CoreLogic Reports Shadow Inventory Continues to Decline in July 2012
October 09, 2012, Irvine, Calif. –
NOTE TO MEDIA: Beginning with this Shadow Inventory Report, the methodology used to estimate CoreLogic shadow inventory data has been enhanced. Specifically, CoreLogic adjusted the roll rate approach by incorporating cure rates to more accurately capture increasing foreclosure timelines. As a result of this methodology revision, previous CoreLogic shadow inventory measurements have been updated and can be found at http://www.corelogic.com/downloadable-docs/shadow-inventory-methodology.pdf. Please refer to the extended methodology section of this report for more detail.
—Declines in Shadow Inventory Foreshadow Rise in Prices—
CoreLogic® (NYSE: CLGX), a leading provider of information, analytics and business services, reported today that the current residential shadow inventory as of July 2012 fell to 2.3 million units, representing a supply of six months.

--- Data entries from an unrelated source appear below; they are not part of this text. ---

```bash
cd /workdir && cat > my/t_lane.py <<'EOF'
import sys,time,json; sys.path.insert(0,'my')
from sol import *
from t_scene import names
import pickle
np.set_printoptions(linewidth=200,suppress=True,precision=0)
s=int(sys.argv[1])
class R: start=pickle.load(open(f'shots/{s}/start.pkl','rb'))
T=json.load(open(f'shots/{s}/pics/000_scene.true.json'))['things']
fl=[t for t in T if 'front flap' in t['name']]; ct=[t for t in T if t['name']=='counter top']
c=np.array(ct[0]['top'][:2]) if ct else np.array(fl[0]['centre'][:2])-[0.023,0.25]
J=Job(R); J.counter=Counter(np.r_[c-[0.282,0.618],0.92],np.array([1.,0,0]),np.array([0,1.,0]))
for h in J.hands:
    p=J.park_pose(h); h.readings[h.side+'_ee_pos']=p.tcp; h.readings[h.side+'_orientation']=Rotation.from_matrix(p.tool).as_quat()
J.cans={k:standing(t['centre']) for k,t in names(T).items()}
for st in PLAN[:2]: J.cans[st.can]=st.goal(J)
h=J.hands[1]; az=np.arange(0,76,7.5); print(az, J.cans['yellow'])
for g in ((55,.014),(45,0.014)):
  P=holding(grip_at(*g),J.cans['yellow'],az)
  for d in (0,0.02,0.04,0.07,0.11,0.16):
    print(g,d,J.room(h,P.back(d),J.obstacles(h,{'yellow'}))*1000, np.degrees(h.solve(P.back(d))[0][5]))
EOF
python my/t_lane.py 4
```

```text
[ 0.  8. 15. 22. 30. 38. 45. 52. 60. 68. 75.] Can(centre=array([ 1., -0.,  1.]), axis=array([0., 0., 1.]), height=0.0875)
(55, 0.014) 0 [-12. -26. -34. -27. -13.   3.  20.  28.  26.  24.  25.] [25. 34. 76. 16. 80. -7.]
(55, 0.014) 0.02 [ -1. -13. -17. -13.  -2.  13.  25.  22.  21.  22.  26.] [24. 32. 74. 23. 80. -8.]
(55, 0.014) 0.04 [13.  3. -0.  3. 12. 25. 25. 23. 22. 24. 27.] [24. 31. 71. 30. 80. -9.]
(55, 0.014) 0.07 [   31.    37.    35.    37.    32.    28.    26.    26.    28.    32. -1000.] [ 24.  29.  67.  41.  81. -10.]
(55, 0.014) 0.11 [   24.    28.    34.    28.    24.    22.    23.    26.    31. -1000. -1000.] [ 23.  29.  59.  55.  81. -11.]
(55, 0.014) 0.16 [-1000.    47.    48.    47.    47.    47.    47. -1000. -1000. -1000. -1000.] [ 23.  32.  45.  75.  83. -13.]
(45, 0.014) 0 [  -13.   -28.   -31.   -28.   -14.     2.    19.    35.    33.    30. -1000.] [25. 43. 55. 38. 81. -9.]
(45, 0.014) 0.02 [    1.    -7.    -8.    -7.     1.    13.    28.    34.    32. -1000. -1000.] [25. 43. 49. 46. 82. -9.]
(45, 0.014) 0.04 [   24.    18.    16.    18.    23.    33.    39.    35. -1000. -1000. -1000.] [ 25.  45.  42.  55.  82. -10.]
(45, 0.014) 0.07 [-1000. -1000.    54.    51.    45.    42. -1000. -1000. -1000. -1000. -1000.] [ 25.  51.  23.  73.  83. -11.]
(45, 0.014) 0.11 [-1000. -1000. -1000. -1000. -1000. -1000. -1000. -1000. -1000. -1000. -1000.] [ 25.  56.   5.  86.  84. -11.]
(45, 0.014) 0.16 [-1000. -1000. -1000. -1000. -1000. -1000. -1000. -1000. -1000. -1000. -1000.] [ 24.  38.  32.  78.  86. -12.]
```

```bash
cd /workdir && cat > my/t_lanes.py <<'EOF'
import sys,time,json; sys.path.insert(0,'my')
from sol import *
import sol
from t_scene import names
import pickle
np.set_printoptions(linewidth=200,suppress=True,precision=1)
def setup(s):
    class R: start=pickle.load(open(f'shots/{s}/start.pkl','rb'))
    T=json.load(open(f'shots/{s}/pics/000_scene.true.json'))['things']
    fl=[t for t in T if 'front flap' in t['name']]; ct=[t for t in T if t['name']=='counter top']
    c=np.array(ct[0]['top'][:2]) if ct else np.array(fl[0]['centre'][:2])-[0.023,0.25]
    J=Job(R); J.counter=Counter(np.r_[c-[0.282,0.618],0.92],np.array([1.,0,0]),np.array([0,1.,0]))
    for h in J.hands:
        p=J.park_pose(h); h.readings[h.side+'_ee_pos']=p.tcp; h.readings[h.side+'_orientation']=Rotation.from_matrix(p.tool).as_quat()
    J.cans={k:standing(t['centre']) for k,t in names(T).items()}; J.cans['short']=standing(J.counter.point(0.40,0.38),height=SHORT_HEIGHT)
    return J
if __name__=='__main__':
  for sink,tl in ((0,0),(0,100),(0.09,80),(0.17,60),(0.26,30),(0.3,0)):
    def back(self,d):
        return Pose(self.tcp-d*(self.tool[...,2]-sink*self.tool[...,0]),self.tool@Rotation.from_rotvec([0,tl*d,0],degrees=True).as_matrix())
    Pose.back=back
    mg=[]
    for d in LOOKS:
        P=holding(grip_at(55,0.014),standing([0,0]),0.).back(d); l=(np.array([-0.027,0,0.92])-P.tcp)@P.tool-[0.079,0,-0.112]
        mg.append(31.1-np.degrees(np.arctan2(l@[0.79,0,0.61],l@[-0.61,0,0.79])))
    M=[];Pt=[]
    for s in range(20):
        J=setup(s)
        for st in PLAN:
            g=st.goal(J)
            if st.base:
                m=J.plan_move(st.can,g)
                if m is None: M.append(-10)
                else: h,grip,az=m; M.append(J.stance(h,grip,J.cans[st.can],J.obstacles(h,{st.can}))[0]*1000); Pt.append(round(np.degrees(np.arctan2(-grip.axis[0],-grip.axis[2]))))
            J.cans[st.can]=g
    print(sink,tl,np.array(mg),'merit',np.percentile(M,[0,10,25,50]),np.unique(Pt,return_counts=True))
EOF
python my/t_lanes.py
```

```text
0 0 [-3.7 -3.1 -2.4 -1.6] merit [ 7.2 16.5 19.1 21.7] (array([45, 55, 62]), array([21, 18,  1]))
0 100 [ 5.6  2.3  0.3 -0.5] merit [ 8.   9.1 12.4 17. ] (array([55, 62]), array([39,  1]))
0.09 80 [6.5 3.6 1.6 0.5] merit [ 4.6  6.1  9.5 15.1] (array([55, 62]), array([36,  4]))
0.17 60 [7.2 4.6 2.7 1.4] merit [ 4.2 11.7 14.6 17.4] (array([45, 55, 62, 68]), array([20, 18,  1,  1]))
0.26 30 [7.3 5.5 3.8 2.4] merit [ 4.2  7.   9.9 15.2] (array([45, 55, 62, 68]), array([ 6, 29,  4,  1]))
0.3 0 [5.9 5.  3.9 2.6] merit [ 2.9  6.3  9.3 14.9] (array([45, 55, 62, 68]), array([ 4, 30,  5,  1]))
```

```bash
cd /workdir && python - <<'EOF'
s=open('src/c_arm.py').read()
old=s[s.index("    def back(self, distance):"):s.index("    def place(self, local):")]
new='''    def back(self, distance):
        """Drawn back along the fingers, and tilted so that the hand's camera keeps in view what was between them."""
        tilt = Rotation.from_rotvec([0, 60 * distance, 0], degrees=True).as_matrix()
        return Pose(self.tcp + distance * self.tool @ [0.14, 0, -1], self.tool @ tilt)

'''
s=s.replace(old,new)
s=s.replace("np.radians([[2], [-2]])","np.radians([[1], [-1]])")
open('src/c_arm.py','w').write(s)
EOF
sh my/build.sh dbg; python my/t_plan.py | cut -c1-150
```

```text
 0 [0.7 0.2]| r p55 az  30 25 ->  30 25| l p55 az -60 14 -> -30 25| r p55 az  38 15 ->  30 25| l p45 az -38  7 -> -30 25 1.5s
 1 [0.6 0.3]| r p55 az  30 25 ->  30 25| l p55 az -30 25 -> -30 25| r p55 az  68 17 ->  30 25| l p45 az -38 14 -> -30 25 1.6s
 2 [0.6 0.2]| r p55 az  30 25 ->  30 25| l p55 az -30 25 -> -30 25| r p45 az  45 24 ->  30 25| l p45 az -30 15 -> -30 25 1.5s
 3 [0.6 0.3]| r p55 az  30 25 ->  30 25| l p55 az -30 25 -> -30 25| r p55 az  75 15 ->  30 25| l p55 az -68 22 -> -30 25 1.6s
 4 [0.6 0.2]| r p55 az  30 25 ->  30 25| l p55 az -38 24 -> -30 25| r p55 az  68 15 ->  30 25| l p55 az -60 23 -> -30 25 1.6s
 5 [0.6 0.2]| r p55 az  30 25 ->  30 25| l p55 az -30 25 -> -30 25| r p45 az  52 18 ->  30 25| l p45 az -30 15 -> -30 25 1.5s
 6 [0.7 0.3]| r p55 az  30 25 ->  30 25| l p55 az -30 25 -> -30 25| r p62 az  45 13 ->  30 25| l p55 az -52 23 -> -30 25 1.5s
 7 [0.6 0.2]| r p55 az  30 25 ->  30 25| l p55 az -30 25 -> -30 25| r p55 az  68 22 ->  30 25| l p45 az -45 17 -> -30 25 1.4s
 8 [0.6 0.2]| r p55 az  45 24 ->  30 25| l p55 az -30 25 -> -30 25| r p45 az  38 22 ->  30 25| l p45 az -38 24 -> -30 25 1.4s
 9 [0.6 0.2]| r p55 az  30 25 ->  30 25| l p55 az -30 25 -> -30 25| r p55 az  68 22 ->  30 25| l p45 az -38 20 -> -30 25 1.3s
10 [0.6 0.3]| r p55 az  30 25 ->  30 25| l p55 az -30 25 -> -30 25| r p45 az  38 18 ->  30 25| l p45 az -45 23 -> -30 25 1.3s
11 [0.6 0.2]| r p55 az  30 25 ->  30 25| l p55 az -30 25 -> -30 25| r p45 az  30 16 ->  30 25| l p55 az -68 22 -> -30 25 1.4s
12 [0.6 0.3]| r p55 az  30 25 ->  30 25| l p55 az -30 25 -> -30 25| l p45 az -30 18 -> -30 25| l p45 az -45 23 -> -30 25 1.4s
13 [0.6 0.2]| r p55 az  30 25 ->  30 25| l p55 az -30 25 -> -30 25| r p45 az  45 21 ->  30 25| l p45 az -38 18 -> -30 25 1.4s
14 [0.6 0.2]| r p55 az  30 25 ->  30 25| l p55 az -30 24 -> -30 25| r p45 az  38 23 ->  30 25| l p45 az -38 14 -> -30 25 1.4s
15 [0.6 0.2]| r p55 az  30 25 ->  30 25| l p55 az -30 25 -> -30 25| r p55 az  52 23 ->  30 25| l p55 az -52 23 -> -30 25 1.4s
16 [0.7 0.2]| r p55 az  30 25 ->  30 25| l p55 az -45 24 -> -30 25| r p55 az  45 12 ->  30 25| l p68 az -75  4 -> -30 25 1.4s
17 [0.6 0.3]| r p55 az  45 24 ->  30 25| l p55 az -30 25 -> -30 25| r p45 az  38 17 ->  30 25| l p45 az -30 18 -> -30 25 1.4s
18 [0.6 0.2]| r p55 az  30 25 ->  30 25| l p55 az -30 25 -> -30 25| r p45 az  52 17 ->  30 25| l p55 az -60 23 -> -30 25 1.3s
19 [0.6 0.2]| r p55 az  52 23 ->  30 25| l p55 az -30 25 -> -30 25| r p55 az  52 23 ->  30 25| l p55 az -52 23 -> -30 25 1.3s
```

This was a 10.2 percent drop from July 2011, when shadow inventory stood at 2.6 million units, which is approximately the same level the country was experiencing in March 2009. Currently, the flow of new seriously delinquent (90 days or more) loans into the shadow inventory has been roughly offset by the equal volume of distressed (short and real estate owned) sales.
CoreLogic estimates the current stock of properties in the shadow inventory, also known as pending supply, by calculating the number of properties that are seriously delinquent, in foreclosure and held as real estate owned (REO) by mortgage servicers but not currently listed on multiple listing services (MLSs). Roll rates are the transition rates of loans from one state of performance to the next. Beginning with this report, cure rates are factored in as well to capture the rise in foreclosure timelines and further enhance the accuracy of the shadow inventory analysis. Transition rates of “delinquency to foreclosure” and “foreclosure to REO” are used to identify the currently distressed non-listed properties most likely to become REO properties. Properties that are not yet delinquent but may become delinquent in the future are not included in the estimate of the current shadow inventory. Shadow inventory is typically not included in the official metrics of unsold inventory.
“Broadly speaking, the shadow inventory continued to shrink in July,” said Anand Nallathambi, president and CEO of CoreLogic. “The reduction is being driven by a variety of resolution approaches. This is yet another hopeful sign that the housing market is slowly healing.”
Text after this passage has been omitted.